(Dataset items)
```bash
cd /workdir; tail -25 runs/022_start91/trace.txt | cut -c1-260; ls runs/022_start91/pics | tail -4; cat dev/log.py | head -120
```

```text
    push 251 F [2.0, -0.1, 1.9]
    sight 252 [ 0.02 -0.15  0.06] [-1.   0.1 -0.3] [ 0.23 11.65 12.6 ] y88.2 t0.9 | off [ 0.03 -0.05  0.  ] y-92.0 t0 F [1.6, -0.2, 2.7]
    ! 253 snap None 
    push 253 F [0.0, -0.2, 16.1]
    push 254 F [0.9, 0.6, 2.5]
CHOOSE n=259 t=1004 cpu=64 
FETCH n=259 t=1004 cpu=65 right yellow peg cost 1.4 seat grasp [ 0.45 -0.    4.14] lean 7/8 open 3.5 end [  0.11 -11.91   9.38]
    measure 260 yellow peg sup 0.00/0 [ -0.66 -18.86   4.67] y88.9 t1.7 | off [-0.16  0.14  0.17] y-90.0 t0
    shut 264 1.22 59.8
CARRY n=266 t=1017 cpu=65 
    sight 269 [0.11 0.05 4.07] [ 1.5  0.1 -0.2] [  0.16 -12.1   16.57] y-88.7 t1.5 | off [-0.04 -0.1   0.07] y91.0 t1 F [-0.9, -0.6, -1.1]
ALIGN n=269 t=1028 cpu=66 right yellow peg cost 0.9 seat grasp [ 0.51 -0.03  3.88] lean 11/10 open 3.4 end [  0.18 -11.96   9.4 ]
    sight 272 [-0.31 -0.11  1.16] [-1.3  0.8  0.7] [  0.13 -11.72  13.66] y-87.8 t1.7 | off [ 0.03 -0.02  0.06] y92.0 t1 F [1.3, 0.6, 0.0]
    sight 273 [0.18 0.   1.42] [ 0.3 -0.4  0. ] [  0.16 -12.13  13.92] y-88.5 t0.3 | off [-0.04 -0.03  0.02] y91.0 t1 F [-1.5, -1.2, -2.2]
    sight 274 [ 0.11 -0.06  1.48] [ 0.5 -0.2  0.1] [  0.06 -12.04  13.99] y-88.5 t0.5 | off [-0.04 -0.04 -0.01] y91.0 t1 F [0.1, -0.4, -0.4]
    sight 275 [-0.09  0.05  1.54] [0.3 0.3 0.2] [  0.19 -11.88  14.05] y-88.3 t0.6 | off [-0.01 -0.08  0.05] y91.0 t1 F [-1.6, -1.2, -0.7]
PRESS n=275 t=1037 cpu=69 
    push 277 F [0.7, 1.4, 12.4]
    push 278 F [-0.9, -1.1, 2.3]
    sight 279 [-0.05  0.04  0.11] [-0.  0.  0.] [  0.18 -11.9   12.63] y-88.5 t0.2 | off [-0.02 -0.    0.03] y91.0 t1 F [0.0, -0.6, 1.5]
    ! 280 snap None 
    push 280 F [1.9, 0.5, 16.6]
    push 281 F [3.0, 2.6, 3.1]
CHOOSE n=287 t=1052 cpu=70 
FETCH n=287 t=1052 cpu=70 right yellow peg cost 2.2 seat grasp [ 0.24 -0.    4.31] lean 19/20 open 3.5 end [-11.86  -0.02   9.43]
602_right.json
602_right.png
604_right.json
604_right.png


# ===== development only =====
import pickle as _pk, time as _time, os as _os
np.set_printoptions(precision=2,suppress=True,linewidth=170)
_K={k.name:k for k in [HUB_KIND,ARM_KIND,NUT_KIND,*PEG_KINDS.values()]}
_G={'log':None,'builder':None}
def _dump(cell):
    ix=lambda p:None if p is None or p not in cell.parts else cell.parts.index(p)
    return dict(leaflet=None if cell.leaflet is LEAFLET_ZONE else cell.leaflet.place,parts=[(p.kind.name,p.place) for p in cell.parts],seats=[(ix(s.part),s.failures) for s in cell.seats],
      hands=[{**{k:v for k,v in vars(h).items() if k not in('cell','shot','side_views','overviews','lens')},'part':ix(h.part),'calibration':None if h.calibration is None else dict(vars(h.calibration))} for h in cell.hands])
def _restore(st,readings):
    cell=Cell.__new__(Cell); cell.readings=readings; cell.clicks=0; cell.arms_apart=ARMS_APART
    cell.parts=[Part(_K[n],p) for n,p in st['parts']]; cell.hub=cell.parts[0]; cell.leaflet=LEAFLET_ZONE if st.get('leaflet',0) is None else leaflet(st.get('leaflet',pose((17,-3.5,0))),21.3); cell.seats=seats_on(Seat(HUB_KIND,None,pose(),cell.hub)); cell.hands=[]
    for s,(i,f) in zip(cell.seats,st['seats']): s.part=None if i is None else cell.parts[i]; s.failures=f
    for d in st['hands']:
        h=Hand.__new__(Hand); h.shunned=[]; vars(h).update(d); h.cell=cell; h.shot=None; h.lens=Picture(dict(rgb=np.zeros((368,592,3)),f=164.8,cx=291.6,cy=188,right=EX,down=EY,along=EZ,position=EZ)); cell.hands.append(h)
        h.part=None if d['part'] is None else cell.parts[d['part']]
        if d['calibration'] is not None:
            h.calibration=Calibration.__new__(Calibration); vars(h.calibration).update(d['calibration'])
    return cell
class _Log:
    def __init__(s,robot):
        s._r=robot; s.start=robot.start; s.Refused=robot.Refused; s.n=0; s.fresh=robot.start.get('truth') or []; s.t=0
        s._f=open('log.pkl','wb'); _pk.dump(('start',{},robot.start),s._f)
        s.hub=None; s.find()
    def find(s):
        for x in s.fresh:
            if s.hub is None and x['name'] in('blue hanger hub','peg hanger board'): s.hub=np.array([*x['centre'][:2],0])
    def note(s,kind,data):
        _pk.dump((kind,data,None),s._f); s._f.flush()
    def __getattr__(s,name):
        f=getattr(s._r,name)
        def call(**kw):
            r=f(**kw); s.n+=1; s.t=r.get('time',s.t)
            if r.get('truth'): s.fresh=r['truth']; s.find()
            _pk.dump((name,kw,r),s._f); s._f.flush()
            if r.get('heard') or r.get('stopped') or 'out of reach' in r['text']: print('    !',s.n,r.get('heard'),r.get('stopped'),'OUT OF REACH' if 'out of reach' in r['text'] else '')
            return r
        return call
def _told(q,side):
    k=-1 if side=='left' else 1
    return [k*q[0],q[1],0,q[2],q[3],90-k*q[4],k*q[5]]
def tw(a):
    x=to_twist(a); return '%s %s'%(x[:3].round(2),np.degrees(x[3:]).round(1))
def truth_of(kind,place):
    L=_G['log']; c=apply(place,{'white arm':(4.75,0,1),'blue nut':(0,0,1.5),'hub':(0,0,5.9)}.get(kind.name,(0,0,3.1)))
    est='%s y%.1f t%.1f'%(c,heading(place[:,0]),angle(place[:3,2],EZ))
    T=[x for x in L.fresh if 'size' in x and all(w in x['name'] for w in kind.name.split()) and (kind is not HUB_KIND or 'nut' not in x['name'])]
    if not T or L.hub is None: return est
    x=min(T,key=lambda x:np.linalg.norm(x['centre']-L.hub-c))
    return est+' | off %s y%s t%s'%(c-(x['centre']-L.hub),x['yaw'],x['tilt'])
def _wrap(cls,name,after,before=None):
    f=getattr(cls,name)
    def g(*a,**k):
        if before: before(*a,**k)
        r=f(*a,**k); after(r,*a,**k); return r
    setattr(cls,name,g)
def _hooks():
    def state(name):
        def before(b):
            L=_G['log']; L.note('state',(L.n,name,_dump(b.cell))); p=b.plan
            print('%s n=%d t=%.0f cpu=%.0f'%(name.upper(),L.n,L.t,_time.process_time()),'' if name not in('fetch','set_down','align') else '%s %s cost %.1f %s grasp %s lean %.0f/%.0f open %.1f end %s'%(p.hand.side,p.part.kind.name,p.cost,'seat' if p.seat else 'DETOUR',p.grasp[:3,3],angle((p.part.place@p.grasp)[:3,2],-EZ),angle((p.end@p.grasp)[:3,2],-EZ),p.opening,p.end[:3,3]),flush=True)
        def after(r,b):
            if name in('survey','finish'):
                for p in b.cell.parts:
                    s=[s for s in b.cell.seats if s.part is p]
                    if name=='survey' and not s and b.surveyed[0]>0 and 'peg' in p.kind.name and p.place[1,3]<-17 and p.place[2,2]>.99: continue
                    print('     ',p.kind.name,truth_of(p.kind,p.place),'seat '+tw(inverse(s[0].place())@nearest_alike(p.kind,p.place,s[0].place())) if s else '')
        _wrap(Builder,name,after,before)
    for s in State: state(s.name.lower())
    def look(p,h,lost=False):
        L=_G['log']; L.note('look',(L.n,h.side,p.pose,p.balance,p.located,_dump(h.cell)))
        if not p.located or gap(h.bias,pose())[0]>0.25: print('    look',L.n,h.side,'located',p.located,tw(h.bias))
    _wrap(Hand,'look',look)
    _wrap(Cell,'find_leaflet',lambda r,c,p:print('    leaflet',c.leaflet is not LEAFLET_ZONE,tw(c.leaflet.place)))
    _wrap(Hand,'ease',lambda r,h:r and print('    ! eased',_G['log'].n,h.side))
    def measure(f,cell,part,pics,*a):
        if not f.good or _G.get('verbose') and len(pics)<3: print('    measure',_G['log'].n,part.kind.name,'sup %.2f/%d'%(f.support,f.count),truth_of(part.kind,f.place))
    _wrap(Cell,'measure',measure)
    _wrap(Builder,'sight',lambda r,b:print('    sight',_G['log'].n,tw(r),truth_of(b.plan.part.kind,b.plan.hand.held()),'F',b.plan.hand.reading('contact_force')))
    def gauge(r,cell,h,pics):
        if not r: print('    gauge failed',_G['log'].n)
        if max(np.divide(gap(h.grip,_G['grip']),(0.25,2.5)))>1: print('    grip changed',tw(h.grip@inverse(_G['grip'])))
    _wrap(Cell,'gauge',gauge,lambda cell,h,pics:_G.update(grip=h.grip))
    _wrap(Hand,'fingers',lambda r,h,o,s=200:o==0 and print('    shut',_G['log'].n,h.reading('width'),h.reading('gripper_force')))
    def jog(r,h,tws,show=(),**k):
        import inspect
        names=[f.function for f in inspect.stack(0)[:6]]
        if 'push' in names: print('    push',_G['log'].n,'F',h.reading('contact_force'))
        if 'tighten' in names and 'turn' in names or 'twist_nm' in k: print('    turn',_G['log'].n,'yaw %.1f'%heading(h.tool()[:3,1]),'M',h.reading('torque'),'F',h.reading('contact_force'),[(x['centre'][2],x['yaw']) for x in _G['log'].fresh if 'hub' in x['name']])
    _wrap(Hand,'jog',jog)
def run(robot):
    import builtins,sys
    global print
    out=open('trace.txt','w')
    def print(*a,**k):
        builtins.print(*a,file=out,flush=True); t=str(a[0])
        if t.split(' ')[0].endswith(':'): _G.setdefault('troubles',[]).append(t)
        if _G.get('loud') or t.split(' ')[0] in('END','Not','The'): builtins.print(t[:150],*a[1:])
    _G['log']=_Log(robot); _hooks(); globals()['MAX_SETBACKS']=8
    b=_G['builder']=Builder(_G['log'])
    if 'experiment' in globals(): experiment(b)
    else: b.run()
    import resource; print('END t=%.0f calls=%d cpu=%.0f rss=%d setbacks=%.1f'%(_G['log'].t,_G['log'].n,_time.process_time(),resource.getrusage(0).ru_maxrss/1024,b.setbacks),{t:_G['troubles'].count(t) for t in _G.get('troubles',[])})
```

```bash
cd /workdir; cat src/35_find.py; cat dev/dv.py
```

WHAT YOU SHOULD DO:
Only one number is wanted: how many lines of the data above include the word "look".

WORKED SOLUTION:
4